Hélas, il n’aura fallu que cinq jours pour que les efforts de la municipalité soient réduits à néant. Les voleurs ne se sont pas contentés de piller l’un des bungalows, ils ont également mis la main sur une trentaine de mètres de clôtures rigides, « un vrai travail de professionnels », confie Philippe Mignonnet, adjoint à l’environnement. Ce découpage en bonne et due forme a sans doute nécessité plusieurs heures de travail, ce qui a le don d’irriter Natacha Bouchart : « Je ne suis pas du genre à critiquer le travail de la police mais je ne peux m’empêcher de penser que si des patrouilles avaient circulé cette nuit dans le secteur, ce nouveau vol n’aurait pas eu lieu ou les auteurs auraient pu être arrêtés. » Faute de temps ou de place pour emporter tout le matériel dérobé, les voleurs ne se sont pas attaqués au second bungalow équipé de douches. Afin d’éviter une nouvelle razzia dans les prochains jours, les services municipaux se sont attelés à tout démonter hier après-midi et à stocker les équipements en lieu sûr. « Apparemment, certaines personnes - je pense qu’il s’agit toujours de la même équipe - n’acceptent toujours pas la présence de ces douches. Je savais qu’en installant ce dispositif, on s’exposait à ce genre de soucis. Mais je le répète : les douches ne bougeront pas d’endroit. On va sécuriser le site et dans un mois, on réinstallera tout les équipements. » D’autant qu’Alain Gérard, sous-préfet de Calais, présent lui aussi sur place hier après-midi, s’est engagé à monter un dossier de subventions afin que la Ville soit rapidement indemnisée des dépenses engagées pour toutes ces réparations.

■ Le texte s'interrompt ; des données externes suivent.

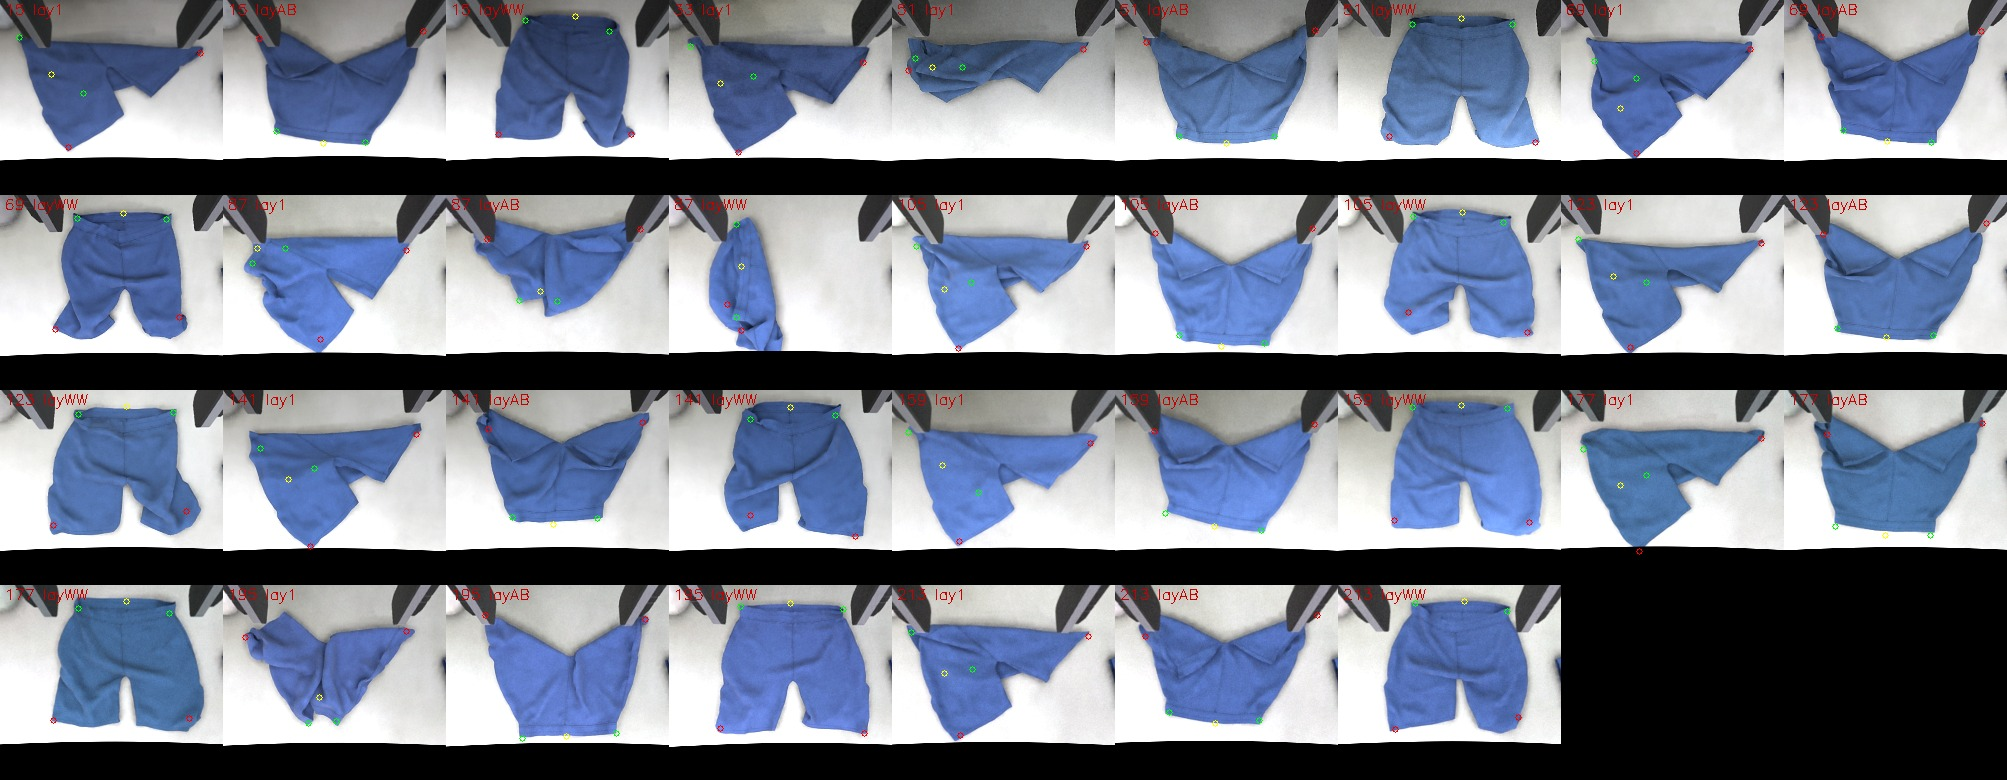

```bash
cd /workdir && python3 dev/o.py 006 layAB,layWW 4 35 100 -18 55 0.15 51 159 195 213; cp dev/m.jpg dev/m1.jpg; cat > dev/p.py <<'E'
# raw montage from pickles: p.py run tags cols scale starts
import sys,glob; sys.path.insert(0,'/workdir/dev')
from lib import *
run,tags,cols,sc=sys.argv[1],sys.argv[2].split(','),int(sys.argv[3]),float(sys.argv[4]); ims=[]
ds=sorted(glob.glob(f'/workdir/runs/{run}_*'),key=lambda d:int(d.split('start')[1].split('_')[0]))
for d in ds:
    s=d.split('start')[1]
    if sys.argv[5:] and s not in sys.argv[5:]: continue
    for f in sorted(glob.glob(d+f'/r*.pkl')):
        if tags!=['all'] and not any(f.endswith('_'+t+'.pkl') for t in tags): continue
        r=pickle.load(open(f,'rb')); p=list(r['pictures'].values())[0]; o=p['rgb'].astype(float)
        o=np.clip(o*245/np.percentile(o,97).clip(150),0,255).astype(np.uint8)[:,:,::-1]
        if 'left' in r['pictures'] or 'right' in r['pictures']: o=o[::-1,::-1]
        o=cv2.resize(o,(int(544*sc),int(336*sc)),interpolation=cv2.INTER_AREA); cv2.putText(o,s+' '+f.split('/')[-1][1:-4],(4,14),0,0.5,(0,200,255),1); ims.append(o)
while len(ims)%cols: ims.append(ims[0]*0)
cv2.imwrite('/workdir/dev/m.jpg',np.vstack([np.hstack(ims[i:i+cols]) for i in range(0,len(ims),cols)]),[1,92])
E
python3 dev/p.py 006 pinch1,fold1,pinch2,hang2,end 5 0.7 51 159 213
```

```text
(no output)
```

Placé devant le fait accompli, le commissaire divisionnaire Jean-Philippe Madec a décidé d’agir rapidement. Avec le renfort de la Police aux frontières, ses hommes sont allés visiter en début de soirée l’aire d’accueil des gens du voyage toute proche à la recherche d’éventuels indices. Car l’enquête ne fait que débuter : « On a relevé une empreinte palmaire sur l’une des portes », assure le commissaire. Des bombes de mousse à raser, utilisées par les voleurs pour souiller les lieux, ont également été saisies. Quant à la visite, prémices à une éventuelle perquisition si d’aventure du matériel volé avait été retrouvé, elle n’a rien donné. « Tout juste a-t-on retrouvé des morceaux de cuivre mais rien ne permet d’affirmer qu’ils proviennent des douches », constate Philippe Mignonnet.